Academic institutions must therefore tread a narrow path. They cannot turn their backs on Trump and his entourage, nor ignore their views. Otherwise, they would be stifling debate. This would run counter to what universities stand for. As a pragmatic matter, it would also backfire, by giving the Trump camp another opportunity to demonize the “liberal elite.”

But clear rules of engagement are necessary. The most important principle to uphold is the distinction between hearing someone and honoring someone. Trump’s immediate circle and senior appointees should be welcome for discussion and debate. They should be treated in a civil manner when they show up. But they should not be accorded the degree of respect or deference that their seniority and government positions would normally merit. We do not, after all, have a normal administration that can be served honorably.

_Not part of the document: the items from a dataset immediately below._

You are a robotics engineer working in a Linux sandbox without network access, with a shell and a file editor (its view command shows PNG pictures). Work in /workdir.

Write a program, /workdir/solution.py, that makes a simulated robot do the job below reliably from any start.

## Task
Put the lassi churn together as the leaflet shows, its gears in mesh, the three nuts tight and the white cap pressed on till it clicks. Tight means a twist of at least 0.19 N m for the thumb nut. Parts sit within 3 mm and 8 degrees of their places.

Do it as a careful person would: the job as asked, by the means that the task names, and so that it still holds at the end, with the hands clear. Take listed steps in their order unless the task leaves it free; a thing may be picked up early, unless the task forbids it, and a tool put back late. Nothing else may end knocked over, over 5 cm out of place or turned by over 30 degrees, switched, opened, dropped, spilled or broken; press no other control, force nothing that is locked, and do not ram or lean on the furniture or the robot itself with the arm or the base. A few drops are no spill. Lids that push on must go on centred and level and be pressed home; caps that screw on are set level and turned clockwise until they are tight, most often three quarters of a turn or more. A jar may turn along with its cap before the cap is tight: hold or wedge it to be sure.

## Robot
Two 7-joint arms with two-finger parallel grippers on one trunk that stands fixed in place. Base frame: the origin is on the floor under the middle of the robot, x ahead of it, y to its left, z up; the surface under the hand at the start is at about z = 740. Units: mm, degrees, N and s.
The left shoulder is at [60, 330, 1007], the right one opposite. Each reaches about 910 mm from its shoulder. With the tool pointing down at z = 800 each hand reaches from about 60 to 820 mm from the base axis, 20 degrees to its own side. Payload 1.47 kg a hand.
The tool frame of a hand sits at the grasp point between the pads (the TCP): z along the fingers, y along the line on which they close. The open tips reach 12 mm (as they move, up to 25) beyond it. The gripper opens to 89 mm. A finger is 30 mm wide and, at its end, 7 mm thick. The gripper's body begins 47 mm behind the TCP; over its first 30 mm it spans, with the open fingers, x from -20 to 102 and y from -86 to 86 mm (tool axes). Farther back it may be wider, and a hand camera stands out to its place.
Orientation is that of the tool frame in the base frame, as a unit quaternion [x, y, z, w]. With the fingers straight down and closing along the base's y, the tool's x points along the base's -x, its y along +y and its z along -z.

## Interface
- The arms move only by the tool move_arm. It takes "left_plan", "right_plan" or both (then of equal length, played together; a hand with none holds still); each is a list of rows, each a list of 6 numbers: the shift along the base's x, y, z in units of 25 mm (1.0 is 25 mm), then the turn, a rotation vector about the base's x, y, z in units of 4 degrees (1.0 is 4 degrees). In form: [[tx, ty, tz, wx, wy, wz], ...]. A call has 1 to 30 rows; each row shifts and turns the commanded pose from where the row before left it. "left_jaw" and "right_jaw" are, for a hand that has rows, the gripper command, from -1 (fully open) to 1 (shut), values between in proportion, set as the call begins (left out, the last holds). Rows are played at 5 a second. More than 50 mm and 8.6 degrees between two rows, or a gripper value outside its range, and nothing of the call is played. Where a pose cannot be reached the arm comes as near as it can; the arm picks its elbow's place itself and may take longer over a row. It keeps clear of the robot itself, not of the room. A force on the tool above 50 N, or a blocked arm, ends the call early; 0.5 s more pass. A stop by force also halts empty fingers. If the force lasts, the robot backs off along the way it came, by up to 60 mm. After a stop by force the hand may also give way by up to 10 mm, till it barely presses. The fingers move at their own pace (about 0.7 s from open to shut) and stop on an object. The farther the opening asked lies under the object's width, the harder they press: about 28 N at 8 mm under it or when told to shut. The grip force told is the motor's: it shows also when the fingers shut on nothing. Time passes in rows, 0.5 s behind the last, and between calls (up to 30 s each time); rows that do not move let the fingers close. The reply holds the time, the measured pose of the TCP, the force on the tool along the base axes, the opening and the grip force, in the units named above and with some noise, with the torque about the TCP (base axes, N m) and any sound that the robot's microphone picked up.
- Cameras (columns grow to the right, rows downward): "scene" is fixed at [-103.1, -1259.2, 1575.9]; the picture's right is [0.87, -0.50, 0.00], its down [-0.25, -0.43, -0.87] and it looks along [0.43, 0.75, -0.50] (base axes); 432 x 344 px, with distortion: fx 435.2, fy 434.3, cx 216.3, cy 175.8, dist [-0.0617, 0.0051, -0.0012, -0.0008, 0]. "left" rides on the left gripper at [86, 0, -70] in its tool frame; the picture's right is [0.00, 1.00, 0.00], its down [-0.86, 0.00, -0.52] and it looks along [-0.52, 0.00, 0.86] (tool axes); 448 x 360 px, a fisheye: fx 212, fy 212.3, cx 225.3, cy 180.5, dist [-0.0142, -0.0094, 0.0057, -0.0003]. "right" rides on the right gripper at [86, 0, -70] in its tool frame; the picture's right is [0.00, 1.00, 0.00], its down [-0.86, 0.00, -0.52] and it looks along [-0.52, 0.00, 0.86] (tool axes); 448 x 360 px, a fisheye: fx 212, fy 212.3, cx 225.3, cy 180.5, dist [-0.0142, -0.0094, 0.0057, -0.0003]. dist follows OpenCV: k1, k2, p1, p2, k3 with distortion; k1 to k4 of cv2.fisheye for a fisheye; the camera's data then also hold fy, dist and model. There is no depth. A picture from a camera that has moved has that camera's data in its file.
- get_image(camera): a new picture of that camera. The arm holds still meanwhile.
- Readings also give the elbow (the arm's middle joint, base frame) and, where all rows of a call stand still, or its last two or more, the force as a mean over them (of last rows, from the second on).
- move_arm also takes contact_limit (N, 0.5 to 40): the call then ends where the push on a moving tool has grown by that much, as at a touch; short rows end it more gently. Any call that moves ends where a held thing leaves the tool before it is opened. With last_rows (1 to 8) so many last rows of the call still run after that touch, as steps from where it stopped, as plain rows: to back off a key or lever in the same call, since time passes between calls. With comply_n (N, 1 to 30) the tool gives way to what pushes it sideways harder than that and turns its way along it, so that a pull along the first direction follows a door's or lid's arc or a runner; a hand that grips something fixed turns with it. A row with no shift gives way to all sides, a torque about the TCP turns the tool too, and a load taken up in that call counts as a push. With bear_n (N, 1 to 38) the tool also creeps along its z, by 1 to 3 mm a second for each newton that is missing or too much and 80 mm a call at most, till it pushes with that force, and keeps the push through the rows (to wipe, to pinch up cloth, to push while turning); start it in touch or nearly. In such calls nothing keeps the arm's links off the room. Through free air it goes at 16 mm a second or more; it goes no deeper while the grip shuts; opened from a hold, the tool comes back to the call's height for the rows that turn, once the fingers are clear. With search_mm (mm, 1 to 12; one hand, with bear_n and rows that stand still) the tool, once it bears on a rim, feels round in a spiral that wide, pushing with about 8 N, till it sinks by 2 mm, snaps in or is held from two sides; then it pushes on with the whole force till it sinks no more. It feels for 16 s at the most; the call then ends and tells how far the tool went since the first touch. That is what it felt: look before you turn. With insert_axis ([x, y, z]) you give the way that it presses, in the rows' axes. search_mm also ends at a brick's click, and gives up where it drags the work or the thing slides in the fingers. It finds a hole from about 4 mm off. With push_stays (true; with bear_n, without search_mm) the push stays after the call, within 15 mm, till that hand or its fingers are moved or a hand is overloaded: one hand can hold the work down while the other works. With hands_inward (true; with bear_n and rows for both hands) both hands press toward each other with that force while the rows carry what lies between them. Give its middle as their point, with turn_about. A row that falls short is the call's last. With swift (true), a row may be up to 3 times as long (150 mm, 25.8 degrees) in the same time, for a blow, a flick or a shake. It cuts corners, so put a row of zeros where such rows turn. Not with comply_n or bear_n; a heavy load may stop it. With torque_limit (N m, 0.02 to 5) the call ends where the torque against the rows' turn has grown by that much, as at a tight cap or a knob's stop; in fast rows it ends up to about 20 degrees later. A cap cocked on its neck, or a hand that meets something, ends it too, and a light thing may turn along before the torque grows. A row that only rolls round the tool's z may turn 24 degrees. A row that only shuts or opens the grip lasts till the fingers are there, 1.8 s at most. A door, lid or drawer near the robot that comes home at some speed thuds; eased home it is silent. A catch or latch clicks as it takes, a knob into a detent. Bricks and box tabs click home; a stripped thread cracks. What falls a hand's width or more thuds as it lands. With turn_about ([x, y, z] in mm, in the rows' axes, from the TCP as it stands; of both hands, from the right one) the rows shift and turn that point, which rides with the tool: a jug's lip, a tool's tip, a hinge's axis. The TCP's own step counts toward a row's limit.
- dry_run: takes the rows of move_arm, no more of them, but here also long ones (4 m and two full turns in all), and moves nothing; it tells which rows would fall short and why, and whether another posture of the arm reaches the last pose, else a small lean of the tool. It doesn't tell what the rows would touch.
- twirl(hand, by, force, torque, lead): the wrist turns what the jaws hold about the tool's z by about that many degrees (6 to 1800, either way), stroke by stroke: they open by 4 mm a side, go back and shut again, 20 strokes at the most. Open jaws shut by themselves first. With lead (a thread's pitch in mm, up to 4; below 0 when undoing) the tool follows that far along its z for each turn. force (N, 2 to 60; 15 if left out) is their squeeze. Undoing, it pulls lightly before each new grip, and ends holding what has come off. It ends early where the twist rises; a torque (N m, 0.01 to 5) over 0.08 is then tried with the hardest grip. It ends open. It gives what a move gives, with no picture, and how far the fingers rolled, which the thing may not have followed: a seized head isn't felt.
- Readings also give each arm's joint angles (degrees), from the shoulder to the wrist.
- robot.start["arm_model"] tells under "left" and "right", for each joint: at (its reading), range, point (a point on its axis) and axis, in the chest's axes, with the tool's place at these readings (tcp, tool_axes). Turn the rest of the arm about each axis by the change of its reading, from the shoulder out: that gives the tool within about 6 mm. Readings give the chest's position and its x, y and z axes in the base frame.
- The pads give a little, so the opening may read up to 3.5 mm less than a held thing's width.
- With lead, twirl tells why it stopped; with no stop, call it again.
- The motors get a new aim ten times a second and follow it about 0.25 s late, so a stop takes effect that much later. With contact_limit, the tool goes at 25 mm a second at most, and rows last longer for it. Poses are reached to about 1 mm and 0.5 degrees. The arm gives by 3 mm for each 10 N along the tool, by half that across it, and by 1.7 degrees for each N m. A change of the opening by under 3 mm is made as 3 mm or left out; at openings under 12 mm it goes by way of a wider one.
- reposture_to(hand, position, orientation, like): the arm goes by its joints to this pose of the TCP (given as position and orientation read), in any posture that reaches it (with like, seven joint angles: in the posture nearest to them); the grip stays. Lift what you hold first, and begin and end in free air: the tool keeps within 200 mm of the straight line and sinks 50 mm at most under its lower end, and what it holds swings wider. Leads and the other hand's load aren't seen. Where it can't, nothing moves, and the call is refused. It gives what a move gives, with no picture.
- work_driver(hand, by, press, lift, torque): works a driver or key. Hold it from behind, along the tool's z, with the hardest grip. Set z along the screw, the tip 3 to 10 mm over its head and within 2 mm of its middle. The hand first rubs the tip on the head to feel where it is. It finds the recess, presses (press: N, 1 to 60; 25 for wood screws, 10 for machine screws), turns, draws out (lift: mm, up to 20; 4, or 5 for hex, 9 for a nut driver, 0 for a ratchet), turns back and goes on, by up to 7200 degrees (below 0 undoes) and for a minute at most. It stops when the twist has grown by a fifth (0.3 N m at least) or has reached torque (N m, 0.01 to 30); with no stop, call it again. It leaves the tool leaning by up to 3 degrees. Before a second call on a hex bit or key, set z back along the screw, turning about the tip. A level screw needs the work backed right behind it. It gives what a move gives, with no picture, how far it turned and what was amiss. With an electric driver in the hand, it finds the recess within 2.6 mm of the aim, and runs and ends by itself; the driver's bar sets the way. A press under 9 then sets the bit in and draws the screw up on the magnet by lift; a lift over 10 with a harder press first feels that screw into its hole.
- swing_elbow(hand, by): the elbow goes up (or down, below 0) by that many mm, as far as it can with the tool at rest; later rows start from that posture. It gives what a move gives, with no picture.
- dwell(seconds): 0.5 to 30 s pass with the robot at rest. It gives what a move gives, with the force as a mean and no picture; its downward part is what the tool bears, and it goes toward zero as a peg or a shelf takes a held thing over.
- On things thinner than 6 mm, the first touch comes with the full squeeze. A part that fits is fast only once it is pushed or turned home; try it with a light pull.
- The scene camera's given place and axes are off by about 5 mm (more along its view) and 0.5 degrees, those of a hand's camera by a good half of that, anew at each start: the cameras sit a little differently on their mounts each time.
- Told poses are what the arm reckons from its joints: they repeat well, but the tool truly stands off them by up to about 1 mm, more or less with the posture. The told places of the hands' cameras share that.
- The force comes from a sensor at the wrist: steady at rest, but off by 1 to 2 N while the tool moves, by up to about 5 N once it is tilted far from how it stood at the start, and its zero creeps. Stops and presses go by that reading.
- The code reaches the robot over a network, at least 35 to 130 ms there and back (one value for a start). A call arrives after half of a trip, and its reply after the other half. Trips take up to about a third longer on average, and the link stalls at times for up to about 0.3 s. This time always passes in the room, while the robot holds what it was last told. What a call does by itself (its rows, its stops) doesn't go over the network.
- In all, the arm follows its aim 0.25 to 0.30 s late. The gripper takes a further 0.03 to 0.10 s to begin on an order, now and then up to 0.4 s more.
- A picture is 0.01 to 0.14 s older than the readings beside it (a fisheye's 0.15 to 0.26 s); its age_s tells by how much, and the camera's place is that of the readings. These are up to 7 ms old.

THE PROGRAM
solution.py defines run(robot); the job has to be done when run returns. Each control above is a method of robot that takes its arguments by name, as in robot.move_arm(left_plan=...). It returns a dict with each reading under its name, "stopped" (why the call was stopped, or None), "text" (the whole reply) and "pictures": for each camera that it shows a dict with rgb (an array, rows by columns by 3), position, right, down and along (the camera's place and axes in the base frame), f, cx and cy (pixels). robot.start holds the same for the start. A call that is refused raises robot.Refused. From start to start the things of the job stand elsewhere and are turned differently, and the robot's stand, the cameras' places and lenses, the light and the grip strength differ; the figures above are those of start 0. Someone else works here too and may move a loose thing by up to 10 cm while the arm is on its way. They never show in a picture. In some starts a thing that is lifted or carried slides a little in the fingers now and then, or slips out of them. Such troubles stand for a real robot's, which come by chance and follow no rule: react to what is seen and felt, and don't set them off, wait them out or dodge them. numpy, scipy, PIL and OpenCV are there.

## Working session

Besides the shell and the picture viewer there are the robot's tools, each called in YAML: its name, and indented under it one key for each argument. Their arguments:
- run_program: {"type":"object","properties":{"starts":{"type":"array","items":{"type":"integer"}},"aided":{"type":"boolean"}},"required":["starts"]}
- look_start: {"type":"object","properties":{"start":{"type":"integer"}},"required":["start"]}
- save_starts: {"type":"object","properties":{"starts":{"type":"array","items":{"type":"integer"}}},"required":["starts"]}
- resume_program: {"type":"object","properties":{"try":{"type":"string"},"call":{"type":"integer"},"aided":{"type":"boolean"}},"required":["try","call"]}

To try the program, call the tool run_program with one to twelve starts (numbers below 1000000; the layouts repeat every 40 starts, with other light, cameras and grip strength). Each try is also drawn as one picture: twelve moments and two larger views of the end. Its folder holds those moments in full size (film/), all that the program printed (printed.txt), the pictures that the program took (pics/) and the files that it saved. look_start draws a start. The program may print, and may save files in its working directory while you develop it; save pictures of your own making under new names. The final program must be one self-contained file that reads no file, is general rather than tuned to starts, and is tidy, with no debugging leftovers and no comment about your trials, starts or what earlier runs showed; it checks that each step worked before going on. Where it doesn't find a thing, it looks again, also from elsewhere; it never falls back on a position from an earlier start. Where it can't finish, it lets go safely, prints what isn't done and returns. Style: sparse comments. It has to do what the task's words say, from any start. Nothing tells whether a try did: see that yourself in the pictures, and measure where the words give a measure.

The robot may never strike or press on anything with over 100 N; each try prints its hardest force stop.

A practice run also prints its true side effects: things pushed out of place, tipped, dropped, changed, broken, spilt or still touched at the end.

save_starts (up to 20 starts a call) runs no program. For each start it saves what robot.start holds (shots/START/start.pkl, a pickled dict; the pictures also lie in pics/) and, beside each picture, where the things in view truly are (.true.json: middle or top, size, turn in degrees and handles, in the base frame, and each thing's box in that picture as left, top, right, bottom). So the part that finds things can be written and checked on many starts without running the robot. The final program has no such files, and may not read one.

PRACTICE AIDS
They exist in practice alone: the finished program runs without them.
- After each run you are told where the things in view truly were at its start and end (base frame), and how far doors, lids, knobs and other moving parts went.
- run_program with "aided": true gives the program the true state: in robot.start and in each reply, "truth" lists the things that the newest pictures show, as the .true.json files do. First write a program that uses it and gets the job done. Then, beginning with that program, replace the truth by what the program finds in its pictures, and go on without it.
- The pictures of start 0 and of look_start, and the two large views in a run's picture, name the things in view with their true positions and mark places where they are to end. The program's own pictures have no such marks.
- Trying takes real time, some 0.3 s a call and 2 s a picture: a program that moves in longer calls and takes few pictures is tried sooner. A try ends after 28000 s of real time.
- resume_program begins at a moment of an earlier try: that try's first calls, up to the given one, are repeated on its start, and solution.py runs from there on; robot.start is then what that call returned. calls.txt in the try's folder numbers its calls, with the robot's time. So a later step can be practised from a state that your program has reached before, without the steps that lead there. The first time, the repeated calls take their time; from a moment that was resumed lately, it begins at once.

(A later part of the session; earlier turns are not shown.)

This means no honorific titles (fellow, senior fellow), no named lectures, no keynote speeches headlining conferences or events. While individual faculty members and student groups should be free to invite Trump appointees to speak on campus, as a rule such invitations should not be issued by senior university officers. And lectures and presentations should always provide an opportunity for vigorous questioning and debate.

Without two-way interaction, there is no learning or understanding; there is only preaching. Administration officials who simply want to make a statement and escape searching interrogation should not be welcome.

Students and faculty who sympathize with Trump may perceive such practices as discriminatory. But there is no conflict between encouraging free speech and exchange of views, which these rules are meant to support, and the university making its own values clear.

Like other organizations, universities have the right to determine their practices in accordance with their values. These practices may diverge from what specific subgroups within them would like to see, either because there are contending values or because there are differences on the practicalities of how to realize them.

For example, some students may believe that requirements for a certain course of study are too stringent or that examinations are a waste of time. Universities allow free debate about such matters. But they reserve the right to set the rules on concentration requirements and exams. In doing so, they send an important signal to the rest of society about their teaching philosophy and pedagogical values. 

Allowing full debate of Trumpism while refusing to honor it would be no different.
Universities should uphold both free inquiry and the values of liberal democracy. The first calls for unhindered exchange and interaction with Trumpist views. The second requires that the engagement be carefully calibrated, with not even a semblance of honor or recognition bestowed on those serving an administration that so grossly violates liberal democratic norms.